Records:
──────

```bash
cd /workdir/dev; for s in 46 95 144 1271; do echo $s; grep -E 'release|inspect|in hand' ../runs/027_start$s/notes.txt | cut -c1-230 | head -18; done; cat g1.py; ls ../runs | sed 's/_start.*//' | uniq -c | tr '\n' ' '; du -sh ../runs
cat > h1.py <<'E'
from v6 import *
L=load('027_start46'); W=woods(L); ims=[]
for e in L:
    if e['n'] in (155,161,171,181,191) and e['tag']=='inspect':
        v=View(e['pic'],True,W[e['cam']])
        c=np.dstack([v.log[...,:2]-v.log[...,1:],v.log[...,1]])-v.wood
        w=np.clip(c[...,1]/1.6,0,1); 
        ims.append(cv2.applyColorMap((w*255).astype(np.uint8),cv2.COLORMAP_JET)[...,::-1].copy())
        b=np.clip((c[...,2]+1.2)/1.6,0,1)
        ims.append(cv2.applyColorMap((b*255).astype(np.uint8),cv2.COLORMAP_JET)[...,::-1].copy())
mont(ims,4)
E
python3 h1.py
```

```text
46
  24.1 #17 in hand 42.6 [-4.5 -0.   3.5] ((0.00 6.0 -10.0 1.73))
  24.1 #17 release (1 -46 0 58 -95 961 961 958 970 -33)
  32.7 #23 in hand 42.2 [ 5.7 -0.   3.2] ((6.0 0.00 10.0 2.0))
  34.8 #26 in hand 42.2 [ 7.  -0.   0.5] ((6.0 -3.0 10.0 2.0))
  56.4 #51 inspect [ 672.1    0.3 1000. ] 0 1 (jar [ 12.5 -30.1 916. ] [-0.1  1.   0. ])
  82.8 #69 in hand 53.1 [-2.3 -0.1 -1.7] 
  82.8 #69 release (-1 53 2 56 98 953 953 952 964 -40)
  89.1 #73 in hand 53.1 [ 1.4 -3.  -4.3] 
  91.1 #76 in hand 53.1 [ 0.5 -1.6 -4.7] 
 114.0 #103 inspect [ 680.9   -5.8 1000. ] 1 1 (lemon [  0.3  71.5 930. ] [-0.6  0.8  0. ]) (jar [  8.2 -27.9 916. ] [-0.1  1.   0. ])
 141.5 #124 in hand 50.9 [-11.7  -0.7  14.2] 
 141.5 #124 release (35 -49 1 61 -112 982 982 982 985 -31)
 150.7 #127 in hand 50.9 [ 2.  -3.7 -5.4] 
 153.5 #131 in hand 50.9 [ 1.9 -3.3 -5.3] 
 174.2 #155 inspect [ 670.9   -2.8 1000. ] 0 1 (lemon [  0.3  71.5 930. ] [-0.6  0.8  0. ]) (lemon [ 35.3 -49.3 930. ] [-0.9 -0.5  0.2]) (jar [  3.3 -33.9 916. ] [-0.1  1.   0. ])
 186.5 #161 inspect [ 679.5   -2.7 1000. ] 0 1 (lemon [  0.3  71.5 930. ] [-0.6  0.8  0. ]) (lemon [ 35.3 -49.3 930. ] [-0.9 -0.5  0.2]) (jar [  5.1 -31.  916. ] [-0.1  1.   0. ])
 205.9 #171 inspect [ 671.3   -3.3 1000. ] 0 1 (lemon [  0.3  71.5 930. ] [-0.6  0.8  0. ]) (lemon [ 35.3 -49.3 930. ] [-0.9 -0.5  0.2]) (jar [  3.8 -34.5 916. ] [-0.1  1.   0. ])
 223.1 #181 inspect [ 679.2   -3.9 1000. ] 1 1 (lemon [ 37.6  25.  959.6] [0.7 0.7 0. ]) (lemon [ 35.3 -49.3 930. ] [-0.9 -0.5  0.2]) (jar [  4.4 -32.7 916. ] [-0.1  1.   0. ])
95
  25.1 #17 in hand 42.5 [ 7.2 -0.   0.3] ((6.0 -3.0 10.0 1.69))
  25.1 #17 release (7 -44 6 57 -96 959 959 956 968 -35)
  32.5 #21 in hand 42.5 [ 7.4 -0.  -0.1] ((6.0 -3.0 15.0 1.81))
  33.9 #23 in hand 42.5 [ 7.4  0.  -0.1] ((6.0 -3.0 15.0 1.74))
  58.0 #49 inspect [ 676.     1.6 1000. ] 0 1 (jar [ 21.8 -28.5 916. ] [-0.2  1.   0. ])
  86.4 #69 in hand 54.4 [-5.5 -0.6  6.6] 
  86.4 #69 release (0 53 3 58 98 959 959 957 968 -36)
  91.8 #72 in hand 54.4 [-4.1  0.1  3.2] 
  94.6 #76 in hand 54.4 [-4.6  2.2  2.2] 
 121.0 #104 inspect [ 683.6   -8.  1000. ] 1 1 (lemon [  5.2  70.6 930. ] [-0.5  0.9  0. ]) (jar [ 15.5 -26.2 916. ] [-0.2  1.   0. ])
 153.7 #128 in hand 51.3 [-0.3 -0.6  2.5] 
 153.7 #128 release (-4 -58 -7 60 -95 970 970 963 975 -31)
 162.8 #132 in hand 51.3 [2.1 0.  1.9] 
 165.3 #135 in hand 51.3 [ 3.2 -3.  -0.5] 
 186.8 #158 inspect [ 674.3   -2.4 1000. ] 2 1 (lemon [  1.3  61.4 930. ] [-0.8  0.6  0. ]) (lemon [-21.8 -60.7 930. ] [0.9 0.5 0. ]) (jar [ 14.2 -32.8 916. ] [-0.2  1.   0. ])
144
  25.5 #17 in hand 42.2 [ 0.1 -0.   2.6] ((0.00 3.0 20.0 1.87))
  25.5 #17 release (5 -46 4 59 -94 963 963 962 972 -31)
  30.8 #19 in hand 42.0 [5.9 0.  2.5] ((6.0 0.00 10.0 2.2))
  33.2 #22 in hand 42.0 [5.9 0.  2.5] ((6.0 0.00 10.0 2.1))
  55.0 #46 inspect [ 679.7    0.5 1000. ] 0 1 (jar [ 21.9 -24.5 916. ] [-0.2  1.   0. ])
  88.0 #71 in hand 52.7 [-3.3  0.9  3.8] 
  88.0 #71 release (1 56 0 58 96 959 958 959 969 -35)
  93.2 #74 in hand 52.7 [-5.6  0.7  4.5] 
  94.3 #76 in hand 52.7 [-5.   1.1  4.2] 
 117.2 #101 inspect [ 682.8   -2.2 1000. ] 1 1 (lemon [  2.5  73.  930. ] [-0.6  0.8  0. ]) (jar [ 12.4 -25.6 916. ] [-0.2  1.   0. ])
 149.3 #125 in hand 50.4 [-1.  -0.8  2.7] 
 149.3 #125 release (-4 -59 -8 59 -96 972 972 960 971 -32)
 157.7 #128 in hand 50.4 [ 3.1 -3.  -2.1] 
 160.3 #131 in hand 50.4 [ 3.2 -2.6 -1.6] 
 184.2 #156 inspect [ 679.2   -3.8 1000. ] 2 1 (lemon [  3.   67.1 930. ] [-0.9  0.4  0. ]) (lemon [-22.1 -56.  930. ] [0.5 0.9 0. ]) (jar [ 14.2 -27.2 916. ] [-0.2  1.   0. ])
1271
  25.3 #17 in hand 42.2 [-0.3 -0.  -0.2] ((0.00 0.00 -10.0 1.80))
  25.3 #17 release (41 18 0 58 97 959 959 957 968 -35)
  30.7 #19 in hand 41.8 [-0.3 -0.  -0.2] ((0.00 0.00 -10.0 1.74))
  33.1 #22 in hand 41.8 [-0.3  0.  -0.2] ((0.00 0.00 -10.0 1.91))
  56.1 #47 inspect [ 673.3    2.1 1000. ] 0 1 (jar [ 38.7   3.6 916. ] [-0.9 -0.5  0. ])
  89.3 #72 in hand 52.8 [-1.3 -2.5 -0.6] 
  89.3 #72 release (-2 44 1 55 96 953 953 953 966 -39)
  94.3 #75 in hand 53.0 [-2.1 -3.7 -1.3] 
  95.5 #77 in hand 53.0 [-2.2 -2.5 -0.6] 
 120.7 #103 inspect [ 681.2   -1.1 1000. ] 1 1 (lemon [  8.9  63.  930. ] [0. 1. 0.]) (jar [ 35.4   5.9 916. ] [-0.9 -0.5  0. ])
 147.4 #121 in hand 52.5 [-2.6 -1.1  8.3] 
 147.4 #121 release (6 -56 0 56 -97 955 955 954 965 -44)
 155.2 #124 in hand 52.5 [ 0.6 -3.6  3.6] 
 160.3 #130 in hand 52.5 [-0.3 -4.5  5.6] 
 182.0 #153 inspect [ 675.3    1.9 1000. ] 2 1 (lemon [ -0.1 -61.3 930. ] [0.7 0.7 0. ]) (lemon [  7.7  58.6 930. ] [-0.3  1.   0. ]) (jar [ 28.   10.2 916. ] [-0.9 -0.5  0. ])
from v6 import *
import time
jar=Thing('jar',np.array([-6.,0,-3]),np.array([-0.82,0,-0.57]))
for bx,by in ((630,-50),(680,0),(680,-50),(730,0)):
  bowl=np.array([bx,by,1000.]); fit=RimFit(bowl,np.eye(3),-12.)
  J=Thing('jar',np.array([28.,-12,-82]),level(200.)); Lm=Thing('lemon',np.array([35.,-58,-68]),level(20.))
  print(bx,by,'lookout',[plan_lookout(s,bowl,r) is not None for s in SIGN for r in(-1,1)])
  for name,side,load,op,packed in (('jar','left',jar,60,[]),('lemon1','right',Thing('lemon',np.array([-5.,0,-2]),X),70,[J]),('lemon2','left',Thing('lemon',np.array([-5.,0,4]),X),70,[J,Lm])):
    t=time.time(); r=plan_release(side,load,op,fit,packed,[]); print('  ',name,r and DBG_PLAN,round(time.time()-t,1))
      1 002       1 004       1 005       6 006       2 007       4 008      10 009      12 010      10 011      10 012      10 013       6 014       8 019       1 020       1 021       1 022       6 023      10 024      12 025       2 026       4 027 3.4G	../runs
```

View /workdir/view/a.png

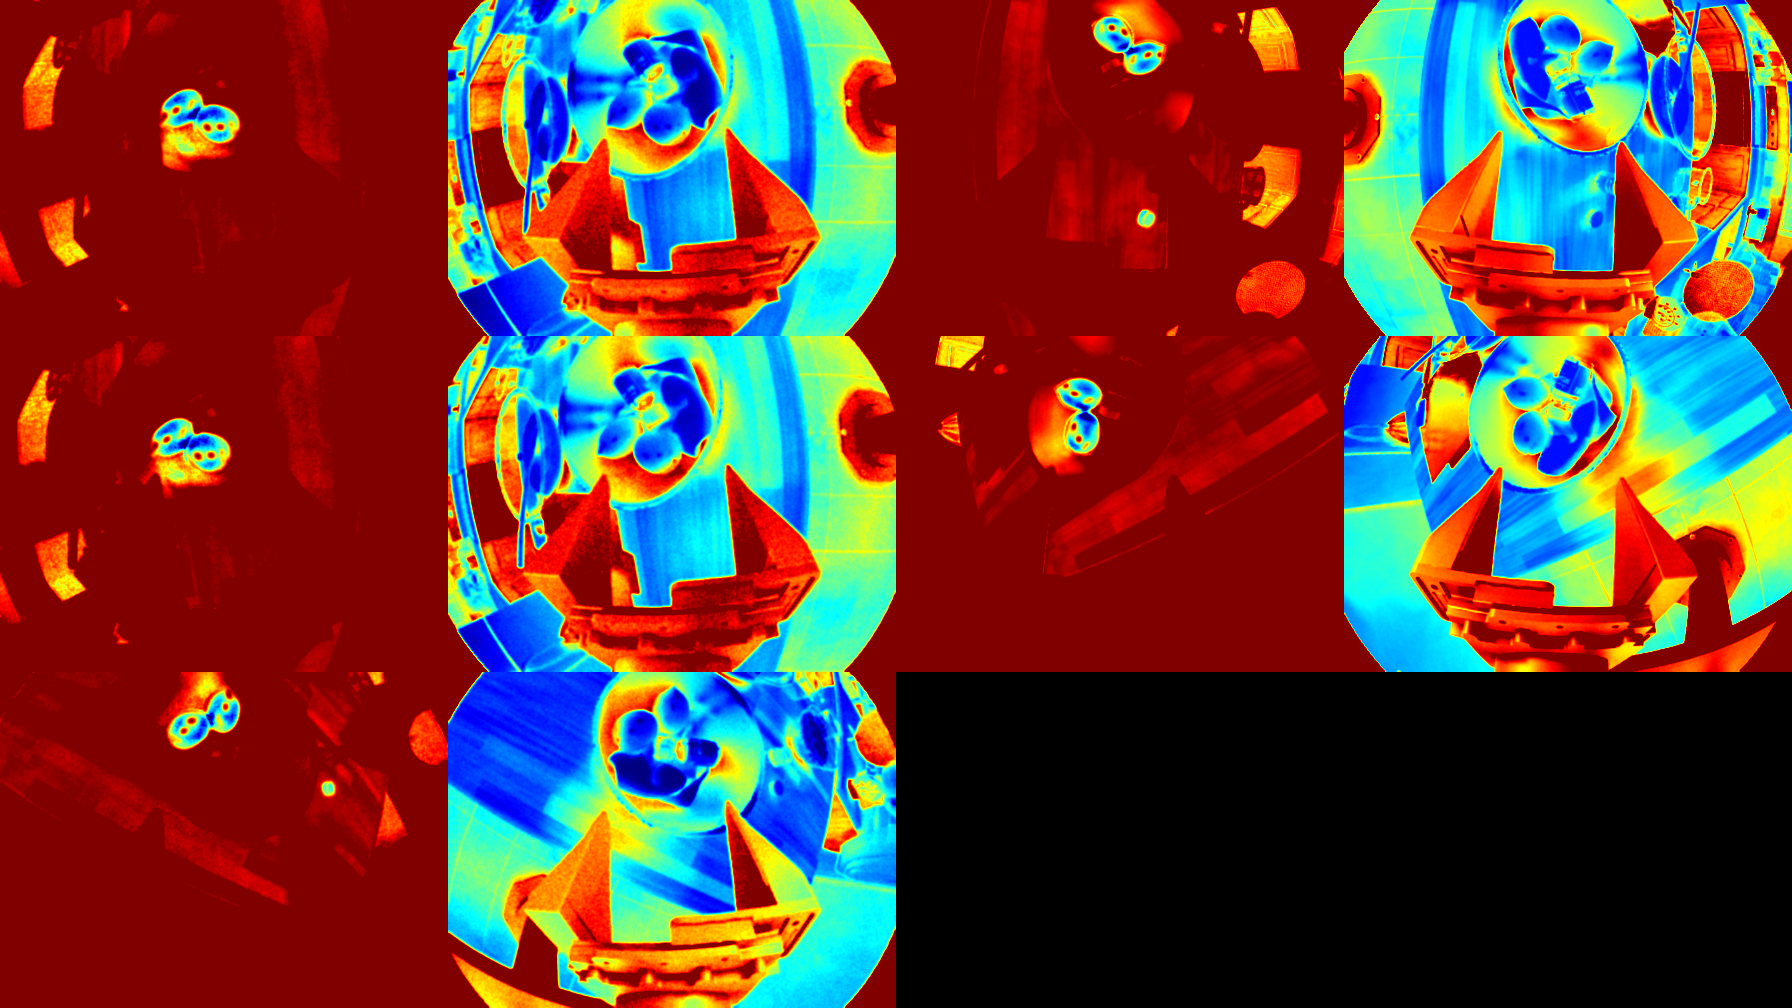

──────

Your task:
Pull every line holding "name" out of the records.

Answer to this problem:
  for name,side,load,op,packed in (('jar','left',jar,60,[]),('lemon1','right',Thing('lemon',np.array([-5.,0,-2]),X),70,[J]),('lemon2','left',Thing('lemon',np.array([-5.,0,4]),X),70,[J,Lm])):
    t=time.time(); r=plan_release(side,load,op,fit,packed,[]); print('  ',name,r and DBG_PLAN,round(time.time()-t,1))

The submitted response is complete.